Here’s the big unanswered question in this story — did she survey the moms of the siblings to ask about their socioeconomic status at the time of each of the children’s infancies? Did she find out whether or not the circumstances for each pregnancy, birth, and beyond changed for those moms? Couldn’t the child who was breastfed have come at a time when the mom was out of a job and low on money and wasn’t eating well and may have not known about the other health benefits for children? And couldn’t the bottle-fed child have come when the mom had better resources and she had learned those other health benefits?

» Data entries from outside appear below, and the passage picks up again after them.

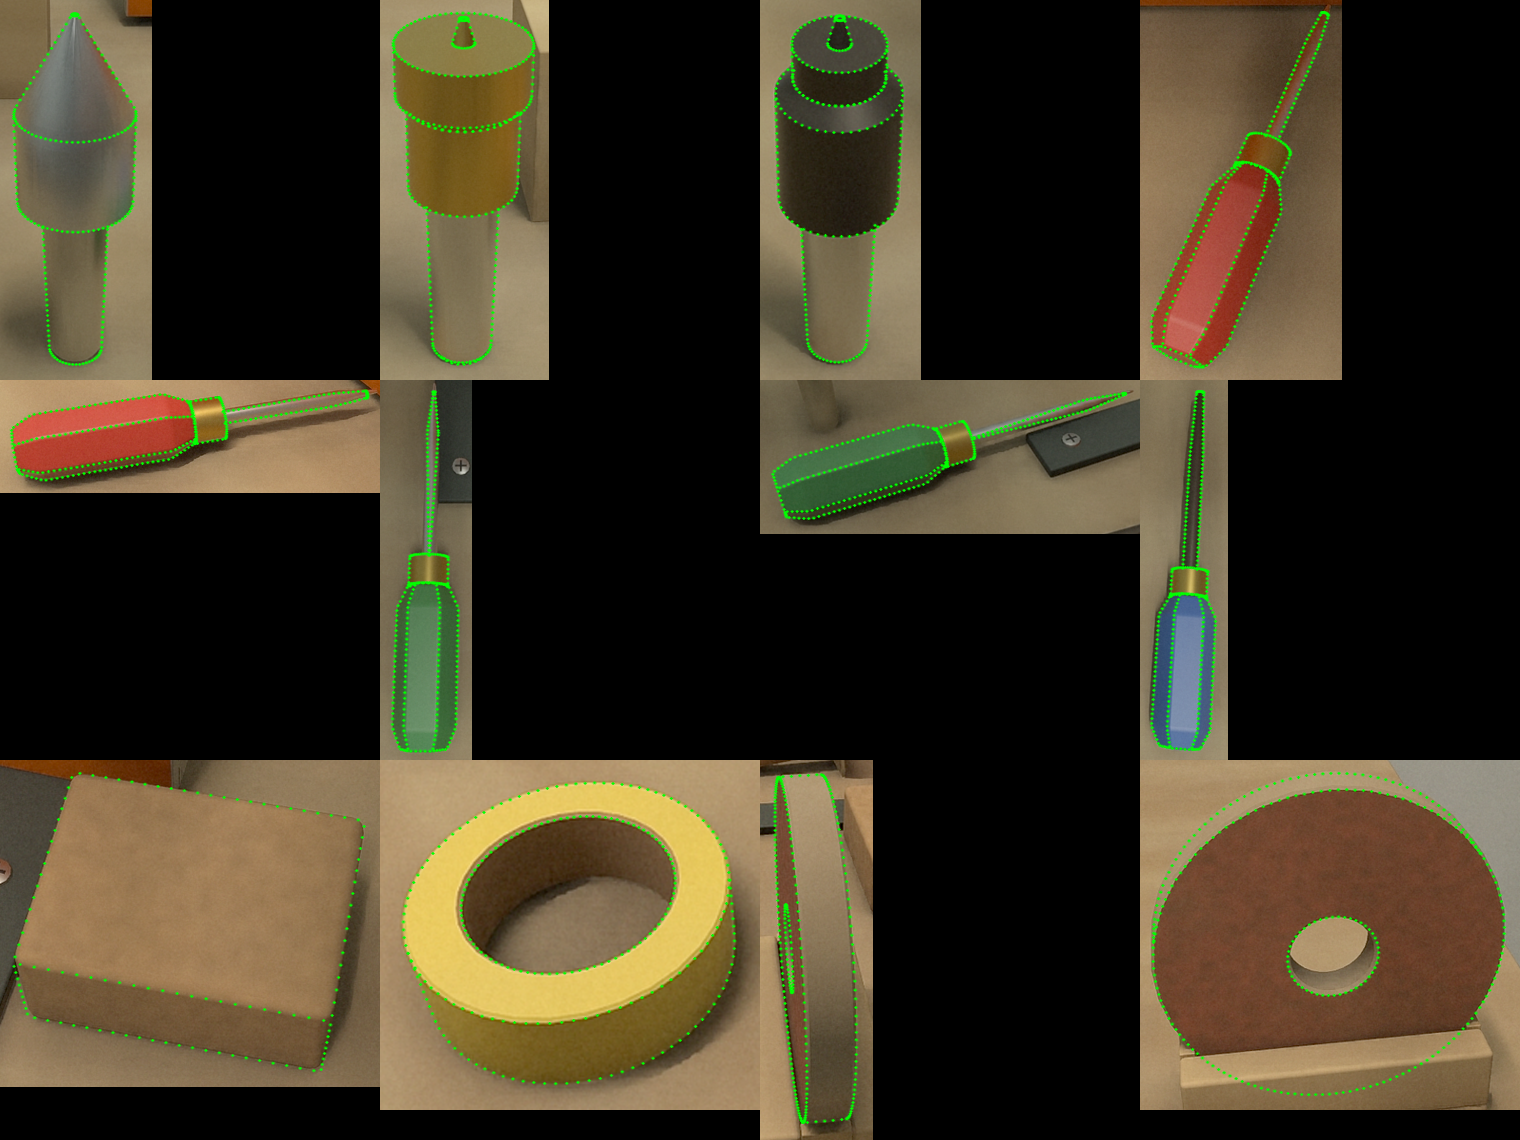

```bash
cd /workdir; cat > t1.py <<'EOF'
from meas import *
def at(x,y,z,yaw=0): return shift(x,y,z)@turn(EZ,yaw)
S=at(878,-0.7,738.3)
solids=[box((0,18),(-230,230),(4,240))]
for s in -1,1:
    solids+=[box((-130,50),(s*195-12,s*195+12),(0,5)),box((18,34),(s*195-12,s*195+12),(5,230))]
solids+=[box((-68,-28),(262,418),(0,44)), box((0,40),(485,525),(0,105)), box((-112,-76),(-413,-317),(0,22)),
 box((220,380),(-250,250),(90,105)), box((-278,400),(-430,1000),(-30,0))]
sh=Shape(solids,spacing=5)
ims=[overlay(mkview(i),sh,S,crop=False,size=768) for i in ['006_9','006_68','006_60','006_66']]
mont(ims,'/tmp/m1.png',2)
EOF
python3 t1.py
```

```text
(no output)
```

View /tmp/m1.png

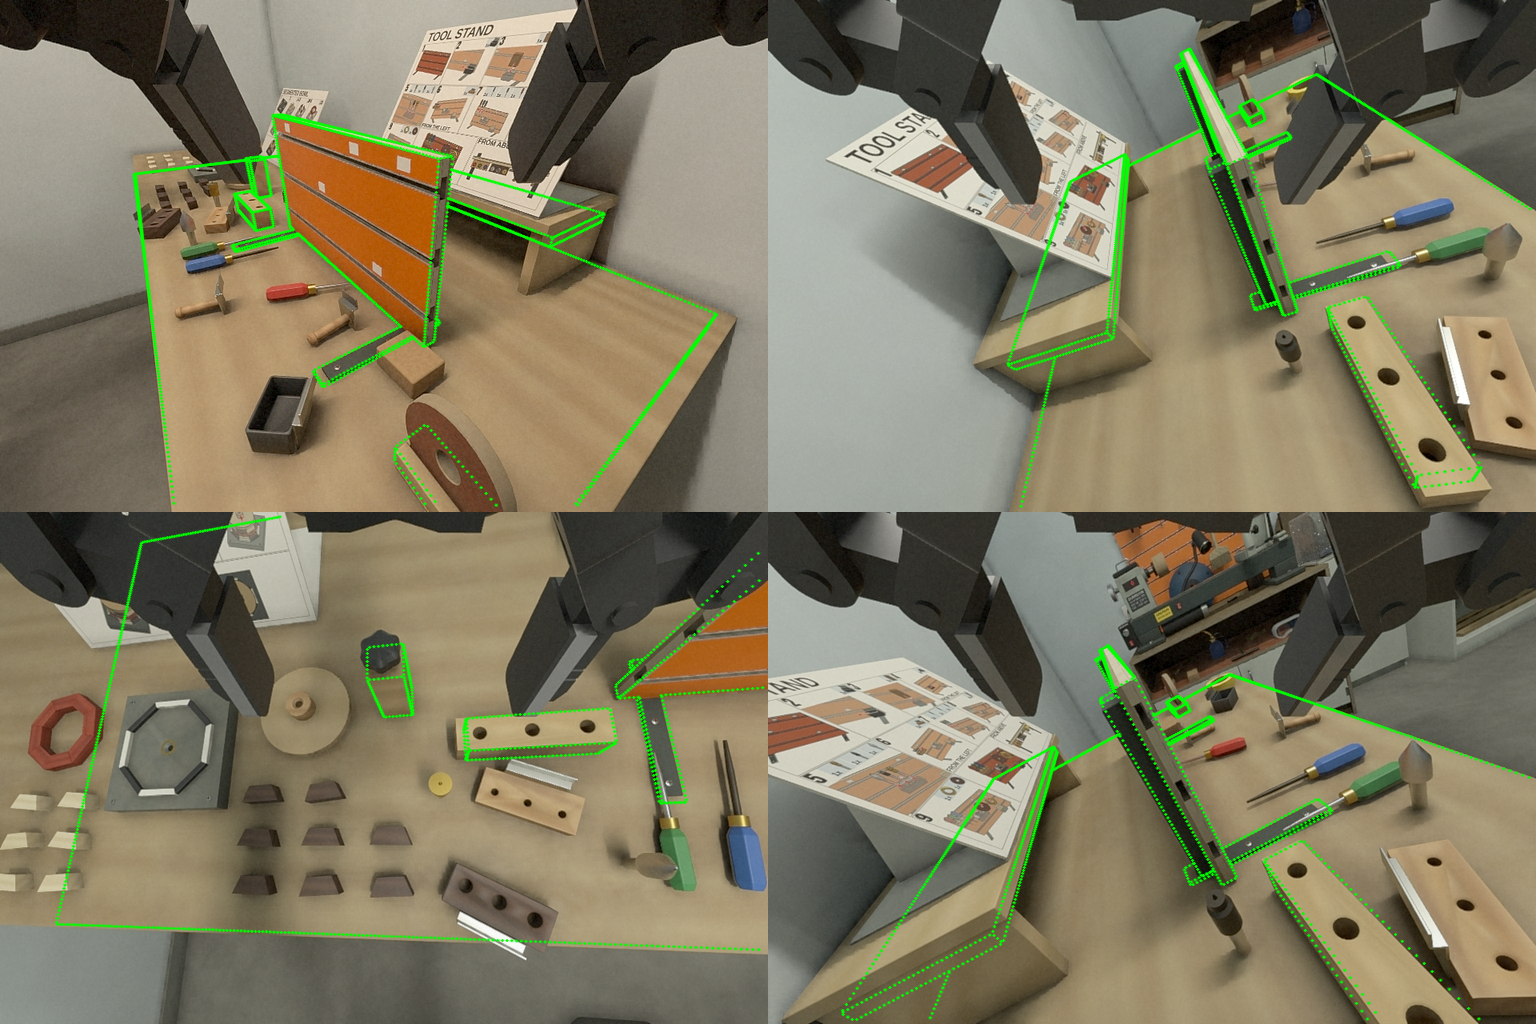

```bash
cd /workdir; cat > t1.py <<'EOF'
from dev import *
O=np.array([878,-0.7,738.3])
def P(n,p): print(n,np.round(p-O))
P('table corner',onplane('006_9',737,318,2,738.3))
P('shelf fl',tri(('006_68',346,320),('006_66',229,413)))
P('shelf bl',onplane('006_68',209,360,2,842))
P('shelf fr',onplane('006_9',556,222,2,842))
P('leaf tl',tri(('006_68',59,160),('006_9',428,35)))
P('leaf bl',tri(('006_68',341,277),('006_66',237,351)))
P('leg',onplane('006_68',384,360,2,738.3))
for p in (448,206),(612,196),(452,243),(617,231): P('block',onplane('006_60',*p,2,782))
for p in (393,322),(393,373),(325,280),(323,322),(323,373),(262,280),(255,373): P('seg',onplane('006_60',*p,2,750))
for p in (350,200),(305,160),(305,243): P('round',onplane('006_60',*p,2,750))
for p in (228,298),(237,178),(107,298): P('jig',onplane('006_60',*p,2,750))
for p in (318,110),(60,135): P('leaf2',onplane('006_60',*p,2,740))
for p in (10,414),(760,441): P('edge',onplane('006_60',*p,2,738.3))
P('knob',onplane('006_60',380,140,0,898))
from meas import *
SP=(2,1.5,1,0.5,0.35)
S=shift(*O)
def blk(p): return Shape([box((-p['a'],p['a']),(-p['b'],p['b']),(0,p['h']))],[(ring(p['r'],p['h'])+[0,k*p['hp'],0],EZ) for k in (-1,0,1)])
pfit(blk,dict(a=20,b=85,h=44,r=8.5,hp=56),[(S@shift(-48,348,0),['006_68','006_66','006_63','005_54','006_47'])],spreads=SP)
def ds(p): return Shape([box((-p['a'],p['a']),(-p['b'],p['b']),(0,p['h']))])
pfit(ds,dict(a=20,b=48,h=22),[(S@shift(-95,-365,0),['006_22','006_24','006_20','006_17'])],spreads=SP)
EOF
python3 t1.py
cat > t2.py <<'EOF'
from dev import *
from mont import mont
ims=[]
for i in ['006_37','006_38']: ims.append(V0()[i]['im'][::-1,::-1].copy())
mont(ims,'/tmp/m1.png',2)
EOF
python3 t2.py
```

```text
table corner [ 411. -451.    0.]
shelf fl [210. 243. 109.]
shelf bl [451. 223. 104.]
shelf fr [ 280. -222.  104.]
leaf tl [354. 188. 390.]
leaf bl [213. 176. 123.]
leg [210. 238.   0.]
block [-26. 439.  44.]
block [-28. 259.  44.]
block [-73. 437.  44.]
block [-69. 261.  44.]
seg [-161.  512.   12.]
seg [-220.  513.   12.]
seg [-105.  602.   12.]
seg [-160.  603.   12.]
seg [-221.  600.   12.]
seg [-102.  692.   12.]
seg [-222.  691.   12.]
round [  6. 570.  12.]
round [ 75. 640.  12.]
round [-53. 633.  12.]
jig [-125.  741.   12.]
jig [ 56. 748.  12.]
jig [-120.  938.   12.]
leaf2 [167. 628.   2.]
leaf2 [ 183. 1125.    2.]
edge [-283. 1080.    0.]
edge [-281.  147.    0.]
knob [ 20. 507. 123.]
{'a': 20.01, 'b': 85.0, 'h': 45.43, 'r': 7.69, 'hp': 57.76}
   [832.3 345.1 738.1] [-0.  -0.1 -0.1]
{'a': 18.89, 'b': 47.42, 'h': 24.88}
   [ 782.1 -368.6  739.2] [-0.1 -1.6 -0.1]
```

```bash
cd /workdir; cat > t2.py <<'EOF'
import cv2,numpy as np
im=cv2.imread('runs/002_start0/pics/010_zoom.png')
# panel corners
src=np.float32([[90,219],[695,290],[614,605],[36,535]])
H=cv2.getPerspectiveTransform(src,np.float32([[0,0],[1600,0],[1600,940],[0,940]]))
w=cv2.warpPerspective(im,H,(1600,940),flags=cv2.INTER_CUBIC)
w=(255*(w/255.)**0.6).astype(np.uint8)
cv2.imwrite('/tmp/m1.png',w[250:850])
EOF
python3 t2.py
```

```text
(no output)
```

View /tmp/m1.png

Maybe mom got on a fitness kick with her last child who she bottle-fed due to an illness and that’s why the last kid is as thin as the first kid who was breastfed. Maybe she wasn’t as exhausted with that last kid (since breastfeeding is tiring) and she was able to spend more time caring for her and developed just as special a bond as the breast-fed child. Maybe mom was only able to teach that last kid her ABCs and such, boosting her academic performance.

I think it’s incorrect to assume that any mom is the same mother to every child.

But maybe I’m just irked that, when asked about her study, the researcher took the opportunity to grandstand for social policies: 

“I’m not saying breast-feeding is not beneficial, especially for boosting nutrition and immunity in newborns. But if we really want to improve maternal and child health in this country, let’s also focus on things that can really do that in the long term – like subsidized day care, better maternity leave policies and more employment opportunities for low-income mothers that pay a living wage, for example.”

I don’t necessarily disagree that we should consider improving all those policies (except bringing the “living wage” nonsense into the mix) — but if we’re talking about the benefits of breastfeeding, let’s stick to the science of the matter at hand.